Forum Discussion
Water-Bug
Oct 12, 2014Explorer II
winnietrey wrote:Water-Bug wrote:winnietrey wrote:Water-Bug wrote:
To the OP. Yup they're paying 75% of the purchase price in interest with $s that are worth 60% less. That equals 15% of the purchase price for 20 years use. Buy a house with a 30 year mortgage,10 years ago, and you will pay 3X the purchase price over a 30 year loan, for a home that is worth 50% less today. But a home mortgage was a good deal and an RV loan was a rip off. Right!!! By the way, both are equal tax write-offs.
EDIT. It's easier to buy your way out of a 10 year old 20 year RV loan than a 10 year old 30 year mortgage.

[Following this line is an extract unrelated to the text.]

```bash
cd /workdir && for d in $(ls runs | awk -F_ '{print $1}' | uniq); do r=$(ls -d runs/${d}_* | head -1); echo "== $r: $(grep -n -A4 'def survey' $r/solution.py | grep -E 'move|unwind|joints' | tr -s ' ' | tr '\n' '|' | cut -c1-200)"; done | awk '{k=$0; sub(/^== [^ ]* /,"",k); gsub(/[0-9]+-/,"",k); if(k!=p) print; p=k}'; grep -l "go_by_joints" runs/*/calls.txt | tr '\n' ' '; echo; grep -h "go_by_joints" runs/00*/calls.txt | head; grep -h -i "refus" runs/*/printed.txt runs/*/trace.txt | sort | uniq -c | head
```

Well except in 20 years the RV is worth ABOUT ZERO, and the house has tripled in value, other than that small fact you are correct
I just bought a house, completely refurbished by the bank, for under $90K. It sold for $215K ten years ago. Don't think it will be worth $645K , in 20 years. It isn't in California.
Don't know what the house will be worth, in 20 years but I can guarantee your RV will be worth about 0, that is where your argument goes south
Tell that to the guy who bought my house for $215K. He walked away $125K+ refurb costs, over his head. As far as he was concerned, it was worth a lot less than "$0".